Nemo’s nail-biting scramble
Fuudo found himself in Top 8 once again for the CPT’s Asian Regional Finals the very next day, facing the likes of Fujimura’s Ibuki and Naoki “Nemo” Nemoto’s Urien. Much like the Premier’s Top 8 bracket, the Regional Finals saw equally impressive character diversity, with BAM 11 champion Masahiro “Machabo” Tominaga making a serious splash in the competition with his Necalli.
However, unlike the Open Premier, Tokido managed to fight his way up to Top 8 in Losers’ side for a nail-biting match against Nemo. Their second-game scramble stands as one of the weekend’s best highlights, with Tokido ultimately emerging the victor in spite of Nemo’s stellar defense.

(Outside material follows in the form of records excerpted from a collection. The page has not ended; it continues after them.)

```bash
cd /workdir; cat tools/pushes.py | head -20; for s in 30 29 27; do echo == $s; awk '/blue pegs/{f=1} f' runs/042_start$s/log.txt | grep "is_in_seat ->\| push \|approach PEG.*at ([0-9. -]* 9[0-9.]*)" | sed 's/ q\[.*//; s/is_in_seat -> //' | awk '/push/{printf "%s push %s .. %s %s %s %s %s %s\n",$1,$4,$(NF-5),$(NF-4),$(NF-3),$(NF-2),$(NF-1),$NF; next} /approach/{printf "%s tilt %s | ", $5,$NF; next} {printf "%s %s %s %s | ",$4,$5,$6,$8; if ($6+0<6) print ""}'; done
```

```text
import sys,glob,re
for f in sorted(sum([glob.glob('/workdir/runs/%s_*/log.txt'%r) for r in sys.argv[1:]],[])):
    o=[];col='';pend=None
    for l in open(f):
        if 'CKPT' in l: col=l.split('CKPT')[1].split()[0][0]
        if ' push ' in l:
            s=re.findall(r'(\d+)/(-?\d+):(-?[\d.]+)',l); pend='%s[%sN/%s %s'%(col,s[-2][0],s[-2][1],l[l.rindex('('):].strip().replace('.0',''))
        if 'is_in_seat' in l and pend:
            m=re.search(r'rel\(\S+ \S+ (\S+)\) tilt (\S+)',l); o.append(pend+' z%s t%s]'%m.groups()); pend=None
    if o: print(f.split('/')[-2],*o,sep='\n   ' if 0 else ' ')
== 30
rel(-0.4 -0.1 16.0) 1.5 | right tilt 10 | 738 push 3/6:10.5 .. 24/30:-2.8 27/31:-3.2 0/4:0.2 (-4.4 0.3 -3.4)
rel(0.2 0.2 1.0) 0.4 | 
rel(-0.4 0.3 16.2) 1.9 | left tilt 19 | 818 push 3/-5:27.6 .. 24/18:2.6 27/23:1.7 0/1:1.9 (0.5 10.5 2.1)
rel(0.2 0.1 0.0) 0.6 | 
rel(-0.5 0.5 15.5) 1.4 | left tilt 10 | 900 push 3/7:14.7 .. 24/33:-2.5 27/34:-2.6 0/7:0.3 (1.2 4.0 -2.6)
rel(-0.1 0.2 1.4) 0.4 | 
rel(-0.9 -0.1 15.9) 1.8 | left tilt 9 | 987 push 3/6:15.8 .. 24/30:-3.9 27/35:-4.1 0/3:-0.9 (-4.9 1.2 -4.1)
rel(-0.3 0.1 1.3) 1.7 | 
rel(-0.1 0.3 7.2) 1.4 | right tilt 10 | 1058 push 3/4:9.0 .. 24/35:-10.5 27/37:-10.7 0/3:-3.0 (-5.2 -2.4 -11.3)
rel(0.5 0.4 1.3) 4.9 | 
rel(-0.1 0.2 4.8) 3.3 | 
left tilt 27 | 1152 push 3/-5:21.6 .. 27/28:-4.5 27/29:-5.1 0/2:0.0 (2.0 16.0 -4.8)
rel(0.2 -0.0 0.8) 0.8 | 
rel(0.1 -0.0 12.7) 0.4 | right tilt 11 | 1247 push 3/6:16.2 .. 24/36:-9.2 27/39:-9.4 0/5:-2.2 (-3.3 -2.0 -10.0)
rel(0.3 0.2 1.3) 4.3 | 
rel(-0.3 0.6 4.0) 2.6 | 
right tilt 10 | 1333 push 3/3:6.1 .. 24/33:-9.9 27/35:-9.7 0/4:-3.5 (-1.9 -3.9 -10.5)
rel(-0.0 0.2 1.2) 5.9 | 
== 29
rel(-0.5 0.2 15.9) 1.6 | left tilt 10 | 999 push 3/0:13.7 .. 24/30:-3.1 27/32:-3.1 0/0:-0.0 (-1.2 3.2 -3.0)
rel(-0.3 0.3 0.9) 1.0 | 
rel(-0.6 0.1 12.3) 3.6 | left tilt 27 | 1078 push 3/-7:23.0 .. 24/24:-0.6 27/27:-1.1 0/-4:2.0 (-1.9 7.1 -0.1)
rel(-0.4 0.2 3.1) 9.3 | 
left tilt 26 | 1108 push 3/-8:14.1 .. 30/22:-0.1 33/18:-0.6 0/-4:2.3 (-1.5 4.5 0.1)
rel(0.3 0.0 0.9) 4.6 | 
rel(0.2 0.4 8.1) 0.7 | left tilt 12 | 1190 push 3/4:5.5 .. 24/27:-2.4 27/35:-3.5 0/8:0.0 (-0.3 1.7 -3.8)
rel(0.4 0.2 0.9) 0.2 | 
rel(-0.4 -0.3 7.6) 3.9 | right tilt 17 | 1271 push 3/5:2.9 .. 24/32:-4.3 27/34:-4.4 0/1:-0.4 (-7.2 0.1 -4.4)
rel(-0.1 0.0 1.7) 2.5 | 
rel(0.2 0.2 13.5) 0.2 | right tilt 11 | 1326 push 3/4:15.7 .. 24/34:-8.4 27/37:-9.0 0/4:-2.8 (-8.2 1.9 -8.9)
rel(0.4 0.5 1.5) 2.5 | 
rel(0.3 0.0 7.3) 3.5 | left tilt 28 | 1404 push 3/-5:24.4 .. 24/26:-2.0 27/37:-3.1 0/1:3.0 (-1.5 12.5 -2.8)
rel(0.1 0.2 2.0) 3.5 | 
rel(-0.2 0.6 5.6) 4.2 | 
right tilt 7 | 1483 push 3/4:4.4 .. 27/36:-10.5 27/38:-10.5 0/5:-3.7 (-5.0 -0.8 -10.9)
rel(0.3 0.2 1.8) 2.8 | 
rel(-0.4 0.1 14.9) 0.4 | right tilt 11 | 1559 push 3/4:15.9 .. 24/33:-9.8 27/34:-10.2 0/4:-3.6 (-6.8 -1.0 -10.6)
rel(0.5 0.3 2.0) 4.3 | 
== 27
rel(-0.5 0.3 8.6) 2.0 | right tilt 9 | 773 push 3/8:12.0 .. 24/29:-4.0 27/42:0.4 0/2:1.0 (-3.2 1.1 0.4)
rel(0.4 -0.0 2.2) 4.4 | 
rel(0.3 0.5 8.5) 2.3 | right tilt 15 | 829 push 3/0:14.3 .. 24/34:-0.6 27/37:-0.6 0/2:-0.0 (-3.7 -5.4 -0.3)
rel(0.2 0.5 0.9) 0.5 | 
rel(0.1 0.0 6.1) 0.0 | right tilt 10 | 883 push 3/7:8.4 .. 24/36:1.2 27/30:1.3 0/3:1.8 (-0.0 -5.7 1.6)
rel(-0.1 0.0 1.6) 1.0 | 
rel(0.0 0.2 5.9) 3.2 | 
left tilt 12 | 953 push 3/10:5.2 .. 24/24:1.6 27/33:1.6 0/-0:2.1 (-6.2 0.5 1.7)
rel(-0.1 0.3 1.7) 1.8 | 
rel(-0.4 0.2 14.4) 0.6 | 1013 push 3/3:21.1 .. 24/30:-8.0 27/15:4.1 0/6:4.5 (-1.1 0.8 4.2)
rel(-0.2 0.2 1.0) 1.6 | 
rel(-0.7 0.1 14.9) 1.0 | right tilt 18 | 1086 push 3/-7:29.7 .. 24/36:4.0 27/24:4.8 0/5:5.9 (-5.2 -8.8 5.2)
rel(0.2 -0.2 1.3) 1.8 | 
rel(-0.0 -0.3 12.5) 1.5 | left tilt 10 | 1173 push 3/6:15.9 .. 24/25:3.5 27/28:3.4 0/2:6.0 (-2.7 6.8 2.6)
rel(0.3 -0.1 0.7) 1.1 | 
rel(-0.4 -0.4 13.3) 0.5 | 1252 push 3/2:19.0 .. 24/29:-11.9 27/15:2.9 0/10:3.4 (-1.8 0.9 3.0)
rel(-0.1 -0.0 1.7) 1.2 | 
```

“I’ll finish this in no time!”
That wasn’t the only notable moment from the weekend, either: Tokido found himself facing off with Fuudo in the Losers’ Final, resulting in a jaw-dropping Double KO in their third game. With Tokido having taken the previous round, he ended up winning the match, later taking the set 3-2 to land Fuudo in third place – just as he’d placed, last year.
This meant that Tokido would face off against Fujimura in the Grand Final, who is known for his near-mechanical precision with Ibuki that scored him a first-place win at Taipei Major earlier this year. Despite Tokido’s impressive run in Losers’ side, Fujimura didn’t allow him to reset the bracket, taking the win 3-2 after the “murderface” made a major comeback that appeared to give him the edge.
The season countdown
This marks Fujimura’s second major win of the season and Fuudo’s first (in the Open Tournament), netting him 700 points on the Global Leaderboard. With a weekend packed full of nonstop competition, Fujimura and Fuudo’s victories ended just the first of three Regional Finals events this month: with EGX’s European Regional Final and First Attack’s Latin America Regional Finals coming up fast, there are still two spots left to fill for Street Fighter’s World Warriors.
As Capcom Cup approaches, the stakes are getting higher than ever. Who will switch up the Global Rankings in the coming months? Who will take the upcoming Regional Finals to earn their place in the Top 32? Time is counting down quickly, and with just three months ahead of the Cup in December, players across the globe are gearing up for the season’s final showdown.